Second, biases are common and widespread that it is difficult to notice and third, the decisions that are made through the use of Heuristics feel good therefore it satisfies the person, regardless if it right or wrong. According to a University of Pennsylvania law school research paper, principal findings in behavioral economics and cognitive psychology through the years have shown in studies that humans “deviate from ideal precepts of rationality in many settings, showcasing inconsistent judgment in the face of framing and other formal manipulations of the presentation of problems.”
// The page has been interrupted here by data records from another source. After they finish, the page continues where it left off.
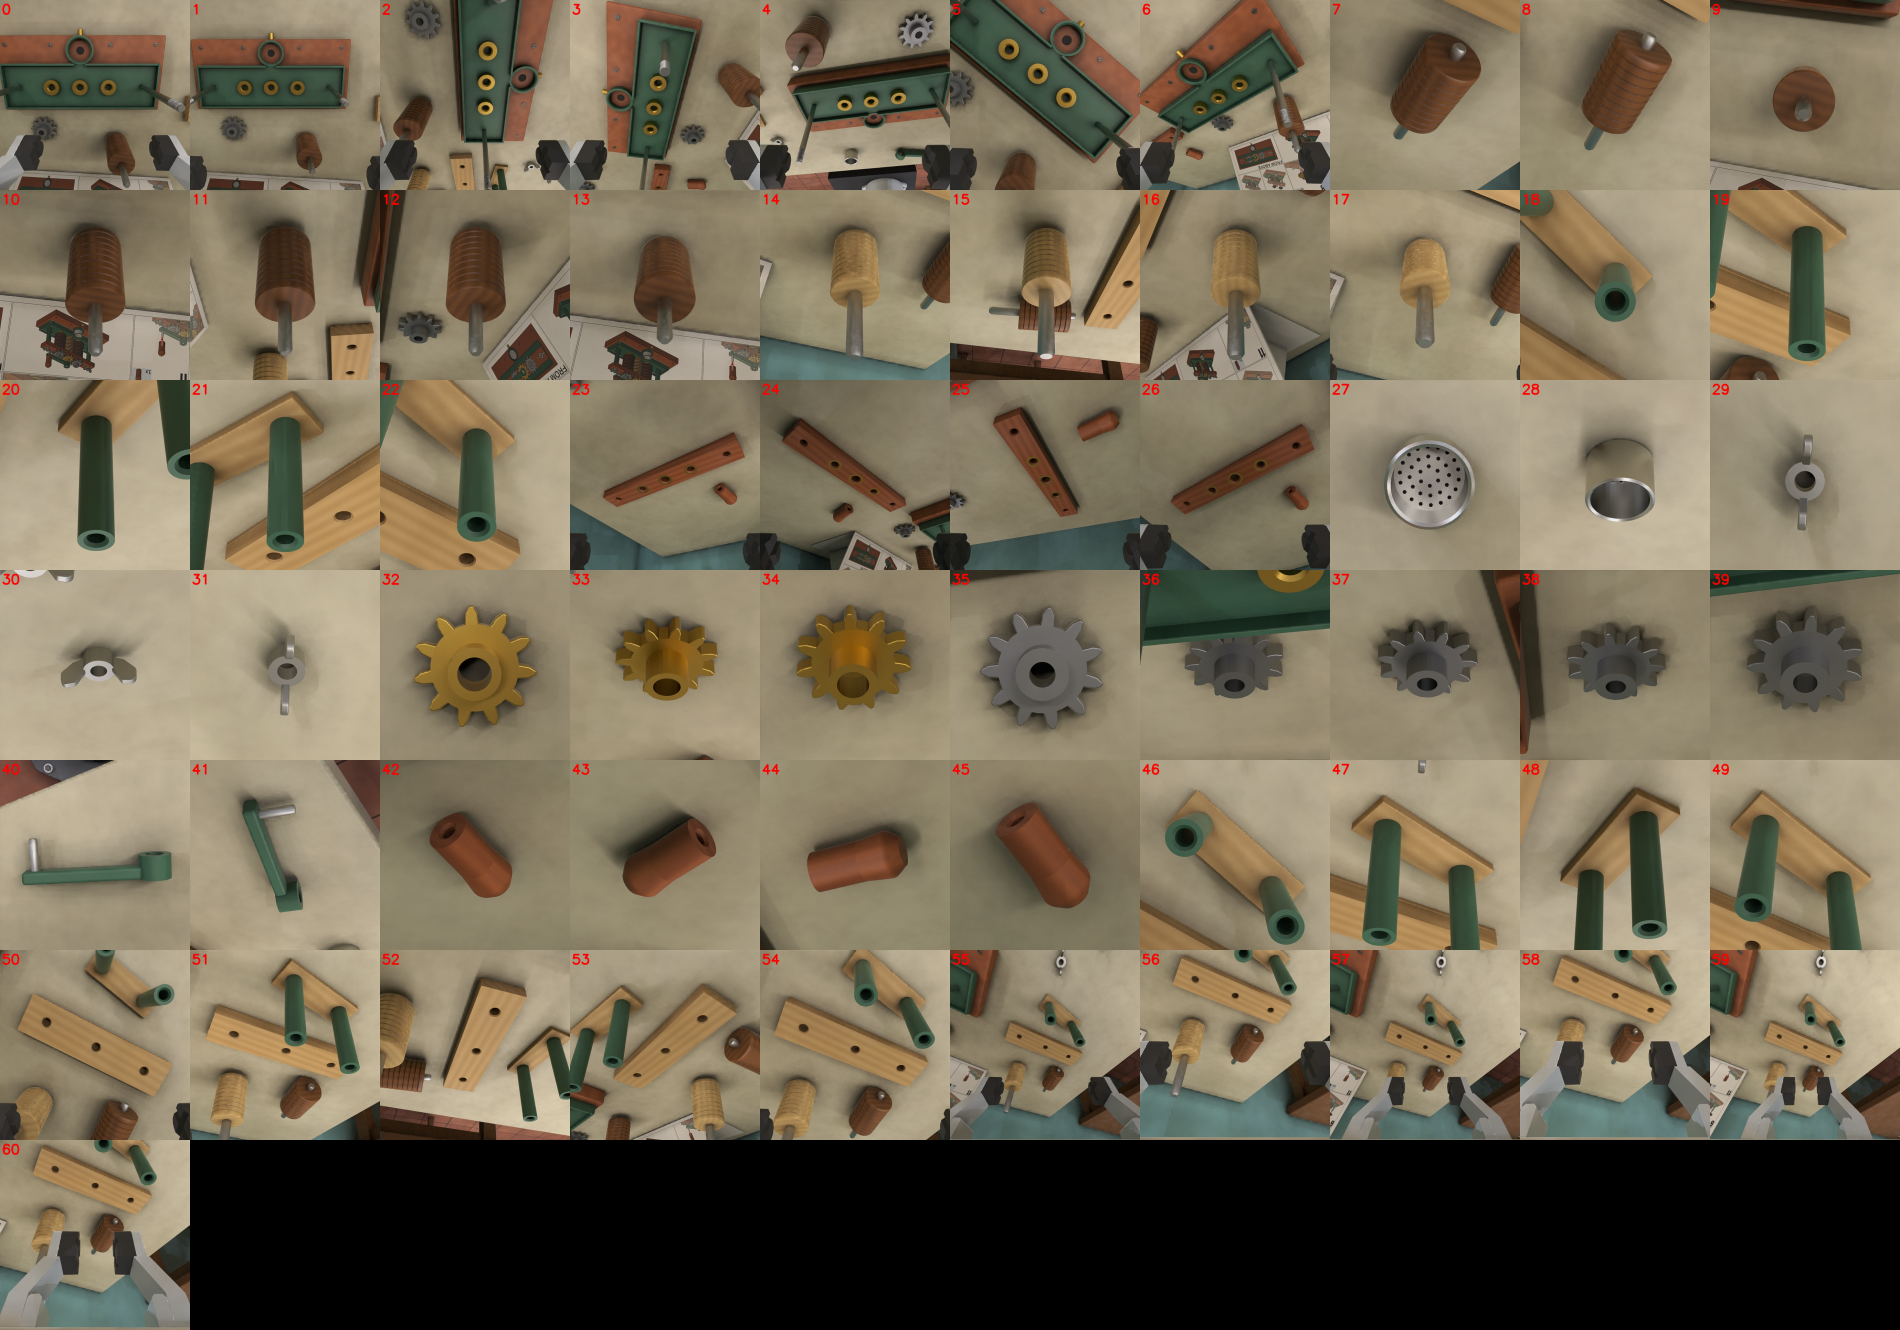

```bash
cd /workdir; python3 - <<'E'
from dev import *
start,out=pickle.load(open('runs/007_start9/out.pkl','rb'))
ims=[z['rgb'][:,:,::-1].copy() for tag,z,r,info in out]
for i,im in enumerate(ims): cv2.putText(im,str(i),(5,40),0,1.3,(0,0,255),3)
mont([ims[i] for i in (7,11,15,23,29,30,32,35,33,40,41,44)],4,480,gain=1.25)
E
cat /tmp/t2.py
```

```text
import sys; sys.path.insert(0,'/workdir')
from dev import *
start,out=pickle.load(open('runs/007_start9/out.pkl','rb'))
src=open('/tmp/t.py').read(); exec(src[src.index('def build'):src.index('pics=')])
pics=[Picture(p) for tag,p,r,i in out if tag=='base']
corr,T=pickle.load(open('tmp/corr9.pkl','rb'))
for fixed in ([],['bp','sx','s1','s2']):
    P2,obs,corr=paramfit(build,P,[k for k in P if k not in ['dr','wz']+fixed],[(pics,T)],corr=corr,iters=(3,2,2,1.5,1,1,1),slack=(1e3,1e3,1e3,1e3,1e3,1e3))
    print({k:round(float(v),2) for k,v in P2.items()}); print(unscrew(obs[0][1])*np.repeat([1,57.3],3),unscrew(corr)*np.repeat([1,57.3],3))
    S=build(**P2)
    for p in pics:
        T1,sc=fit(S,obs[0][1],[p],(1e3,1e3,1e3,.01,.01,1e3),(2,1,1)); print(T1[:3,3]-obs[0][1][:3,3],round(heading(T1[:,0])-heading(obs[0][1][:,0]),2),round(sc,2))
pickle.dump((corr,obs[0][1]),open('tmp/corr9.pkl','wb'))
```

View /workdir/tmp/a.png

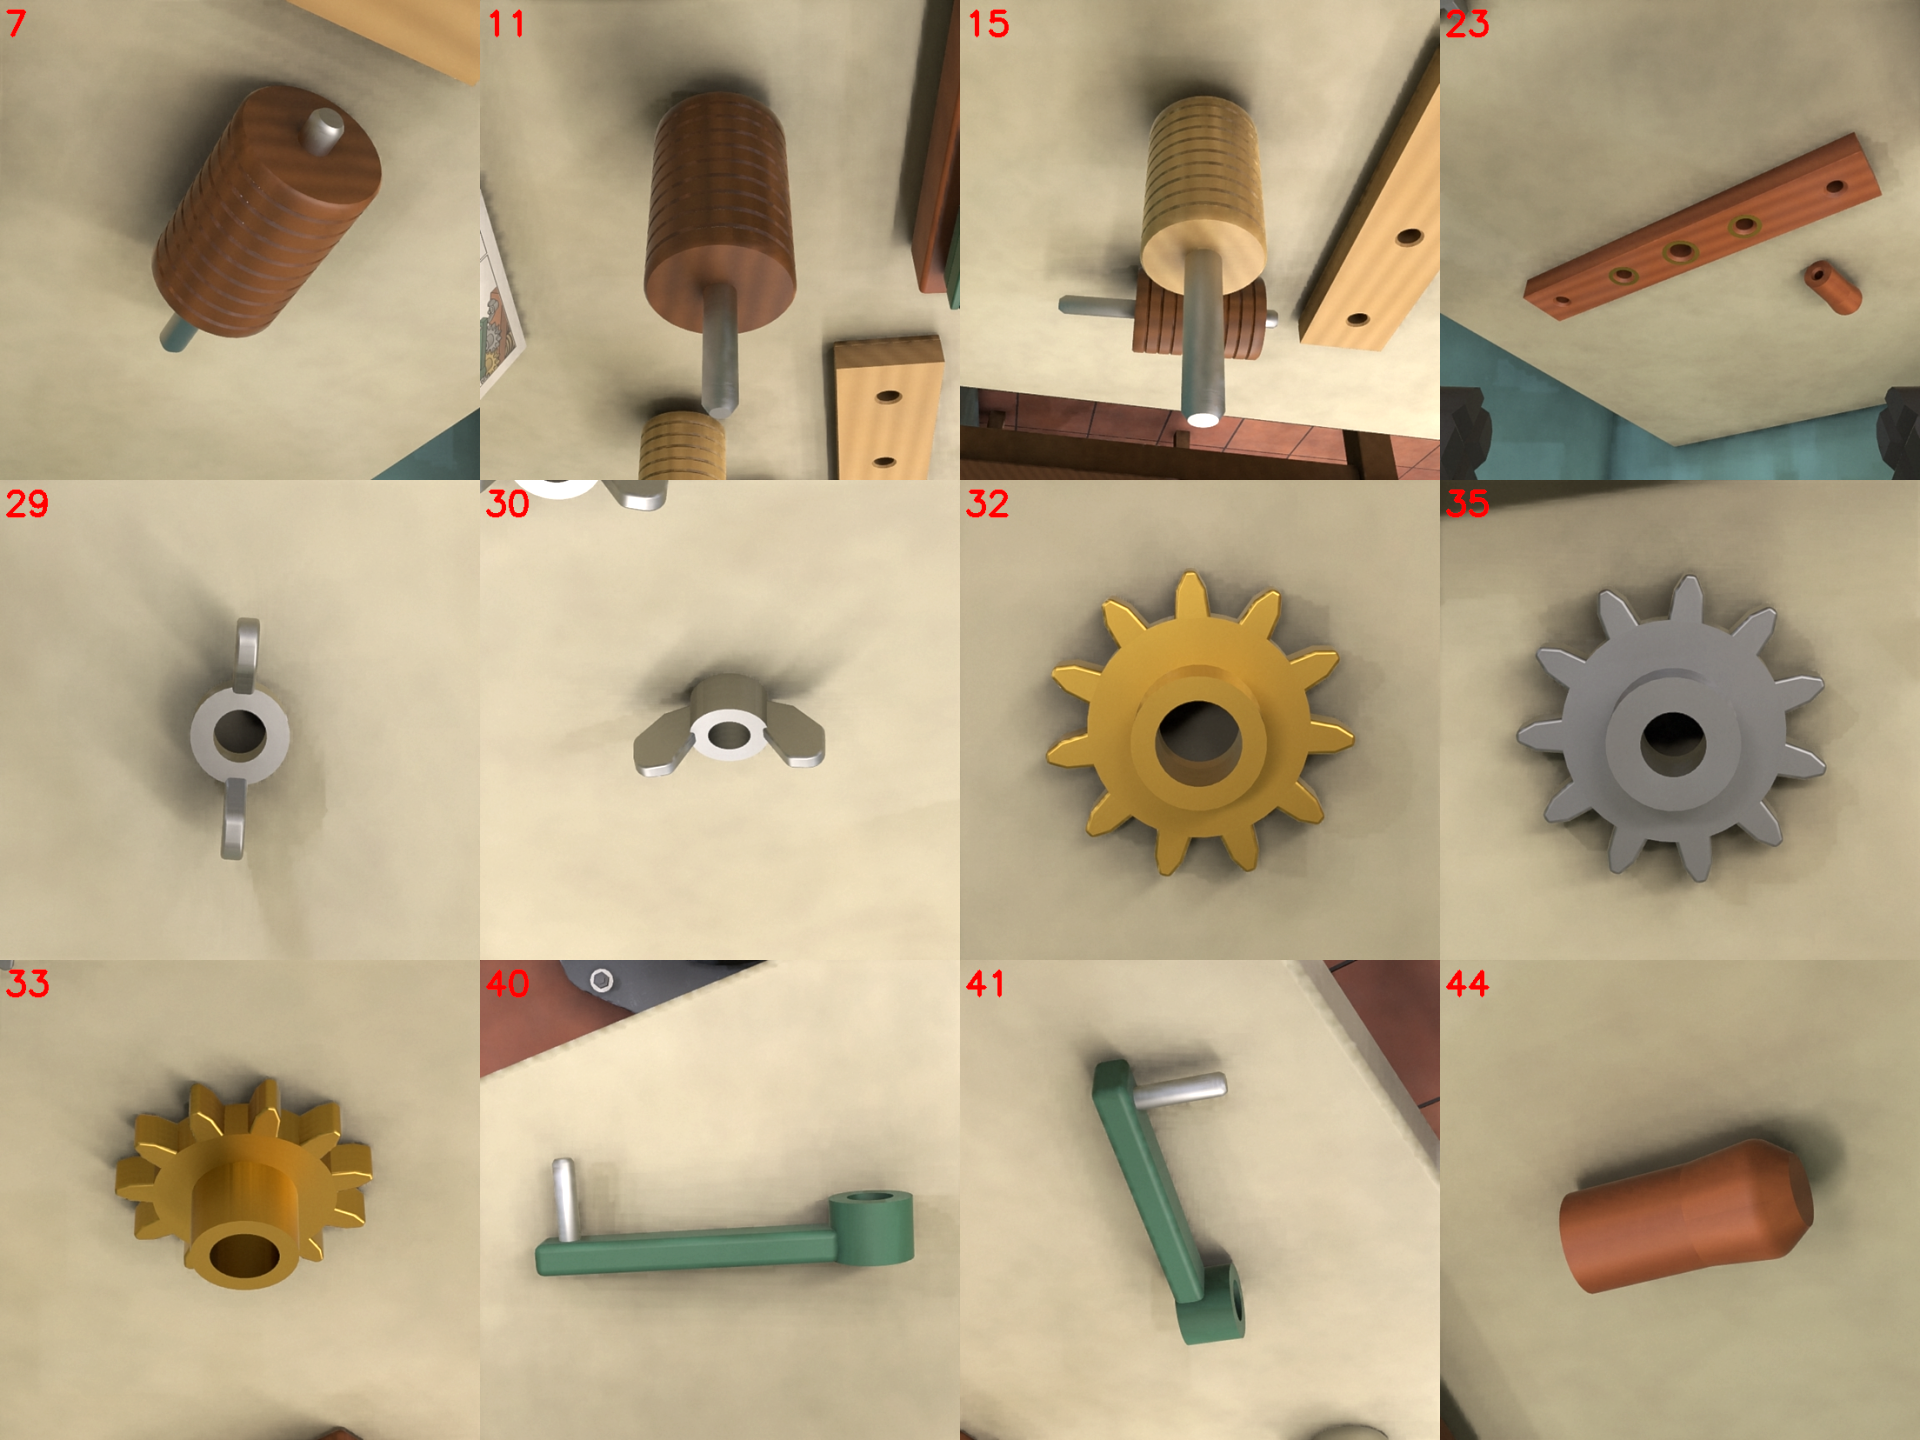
In their research paper entitled, “Heuristics and Biases in Thinking About Tax”, they have suggested that citizens especially in the United States suffer from a wide range of biases in the understanding of the basic features of the tax-law design and reform, like the perceptual biases more studied in the domain of the private markets, like the evaluation of “risky choice” and consumer finances. The main goal of the paper was to show that in evaluating the tax systems present in the country, citizens are vulnerable and exhibit a wide range of Heuristics and biases, which lead to inconsistent judgment and evaluation.
Prevalence of these biases show that there is indeed room for “skillful” politicians and facile political systems to “manipulate public opinion, and that tax system design will reflect a certain volatility on account of the possibility of eliciting preference reversals through purely formal rhetorical means. ” Due to the inconsistencies and biases of Heuristics, decision theorists have studied this phenomenon more closely. It turned into a respected field, founded by of Kahneman and Tversky, commonly known as “Heuristics and biases.”
Heuristics may work well in problem solving, but can also turn to harmful biases. A few examples of heuristics and biases include Framing, which means viewing a need in the real world as a “problem” you can work on solving and the counterpart bias is mistaking your view of the problem for the real need. Status quo, a heuristic that implies “Business as Usual” or “If it ain’t broke don’t fix it” may incur bias against anything new. Cognitive overconfidence is the same as decisiveness and refusal to be haunted by doubt which may lead to the bias of self-delusion.
The Heuristic Prudent Estimation means “conservative estimates” which may lead to missed opportunities which are especially dangerous in group problem solving. Most likely scenario has the Heuristic explanation of avoiding wasting time on possibilities that probably won’t happen, but the bias is rare events can be the most important. Guessing at patterns implies quickly spotting the trend or the big picture, with a corresponding bias of “Outguessing randomness” and seeing patterns that doesn’t exist.
The last example Recall ability or Availability which implies, if an idea doesn’t fit in with the obvious data, it’s surely suspect. The corresponding bias for this is, non-obvious things can be most important or even most common. These examples of Heuristics are common in everyday life, and these rules of thumb do help in assessing situations such as deals in business, economics, or day to day domestic problems. It is common knowledge that these Heuristics can fail predictably, which are also known as “hidden traps” when a person succumbs to the counterpart bias.
It is already a given that Heuristics bring about inconsistencies and biases, but there are some methods of control. For example, for the Heuristic Framing, advice is to not automatically accept initial framing, strive for objective neutral framing, and challenge other people’s framings. These are remedies to biased formed Heuristics, which will generally help in problem solving, whichever stage of the problem the person is at.